At the more optimistic end of the spectrum, we have "logistical growth", where there are constraints on the maximum population. An early model for this was proposed by the Belgian demographer Pierre François Verhulst, who refined the model of Malthus, introducing a number called the carrying capacity. This is the maximum population that the environment can sustain. The resulting growth is initially exponential, but flattens out as it approaches the carrying capacity. Alas, there is little agreement about the Earth's carrying capacity.
What lies ahead? A balanced plateau or a Malthusian catastrophe with mass starvation? Current projections all indicate an increasing population, but forecasts vary widely. The best current mathematical models give expected values for 2100 ranging from nine to 13 billion, with the most probable value being 11 billion.

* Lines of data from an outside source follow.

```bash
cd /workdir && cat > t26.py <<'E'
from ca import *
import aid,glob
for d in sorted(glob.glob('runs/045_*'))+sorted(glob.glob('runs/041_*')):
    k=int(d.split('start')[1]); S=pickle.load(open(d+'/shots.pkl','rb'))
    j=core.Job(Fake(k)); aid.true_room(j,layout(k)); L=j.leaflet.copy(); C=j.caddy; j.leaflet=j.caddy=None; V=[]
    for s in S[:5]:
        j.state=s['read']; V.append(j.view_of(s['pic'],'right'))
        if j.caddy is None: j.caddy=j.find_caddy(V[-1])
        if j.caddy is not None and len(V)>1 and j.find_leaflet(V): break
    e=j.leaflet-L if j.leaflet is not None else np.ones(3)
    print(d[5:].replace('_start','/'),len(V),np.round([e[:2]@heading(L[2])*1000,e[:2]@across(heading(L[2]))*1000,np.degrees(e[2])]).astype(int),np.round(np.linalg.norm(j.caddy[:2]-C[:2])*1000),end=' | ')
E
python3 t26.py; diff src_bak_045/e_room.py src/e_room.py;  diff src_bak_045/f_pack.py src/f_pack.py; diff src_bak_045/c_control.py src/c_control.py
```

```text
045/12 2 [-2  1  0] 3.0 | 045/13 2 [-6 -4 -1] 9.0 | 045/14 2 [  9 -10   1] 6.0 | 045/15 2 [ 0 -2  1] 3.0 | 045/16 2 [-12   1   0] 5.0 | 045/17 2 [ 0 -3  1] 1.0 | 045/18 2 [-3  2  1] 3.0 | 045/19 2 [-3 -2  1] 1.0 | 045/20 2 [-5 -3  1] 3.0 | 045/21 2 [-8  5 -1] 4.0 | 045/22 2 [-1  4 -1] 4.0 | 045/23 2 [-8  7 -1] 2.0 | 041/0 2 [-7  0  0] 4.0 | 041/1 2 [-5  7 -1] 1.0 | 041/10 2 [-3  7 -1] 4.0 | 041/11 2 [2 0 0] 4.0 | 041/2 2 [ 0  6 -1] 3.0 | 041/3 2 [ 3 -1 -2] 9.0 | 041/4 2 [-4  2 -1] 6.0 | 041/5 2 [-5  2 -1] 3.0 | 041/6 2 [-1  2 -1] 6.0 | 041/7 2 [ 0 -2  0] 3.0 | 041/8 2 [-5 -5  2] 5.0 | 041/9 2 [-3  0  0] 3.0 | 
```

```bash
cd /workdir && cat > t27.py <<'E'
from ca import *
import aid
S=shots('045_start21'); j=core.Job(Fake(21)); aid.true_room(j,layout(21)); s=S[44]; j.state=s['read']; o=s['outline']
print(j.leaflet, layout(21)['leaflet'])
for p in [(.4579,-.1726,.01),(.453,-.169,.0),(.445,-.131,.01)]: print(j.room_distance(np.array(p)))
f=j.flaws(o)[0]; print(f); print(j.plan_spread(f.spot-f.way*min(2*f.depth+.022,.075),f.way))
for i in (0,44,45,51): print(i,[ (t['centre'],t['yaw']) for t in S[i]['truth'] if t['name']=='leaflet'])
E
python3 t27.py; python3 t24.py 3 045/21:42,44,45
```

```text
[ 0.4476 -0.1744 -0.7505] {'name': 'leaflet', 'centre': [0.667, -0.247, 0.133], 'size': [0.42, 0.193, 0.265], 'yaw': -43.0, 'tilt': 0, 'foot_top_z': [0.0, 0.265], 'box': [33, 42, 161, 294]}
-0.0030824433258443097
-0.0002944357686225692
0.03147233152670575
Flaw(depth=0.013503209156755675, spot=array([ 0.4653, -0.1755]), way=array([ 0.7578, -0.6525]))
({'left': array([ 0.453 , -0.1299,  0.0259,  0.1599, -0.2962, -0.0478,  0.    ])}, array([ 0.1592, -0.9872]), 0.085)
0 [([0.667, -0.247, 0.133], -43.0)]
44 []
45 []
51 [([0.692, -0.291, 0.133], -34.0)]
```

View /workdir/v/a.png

Total fertility rate is a critical factor in determining growth, and this has been falling in recent decades. As a result, it is considered unlikely by experts that there will be another doubling of population in the 21st century. The population is now seven times larger than when Malthus uttered his gloomy and inaccurate prognosis.

Food production has increased dramatically, much more rapidly that he anticipated. But this has come at great cost in terms of environmental stress, pollution and global warming. There is enough food to go round. The problem is that it doesn’t.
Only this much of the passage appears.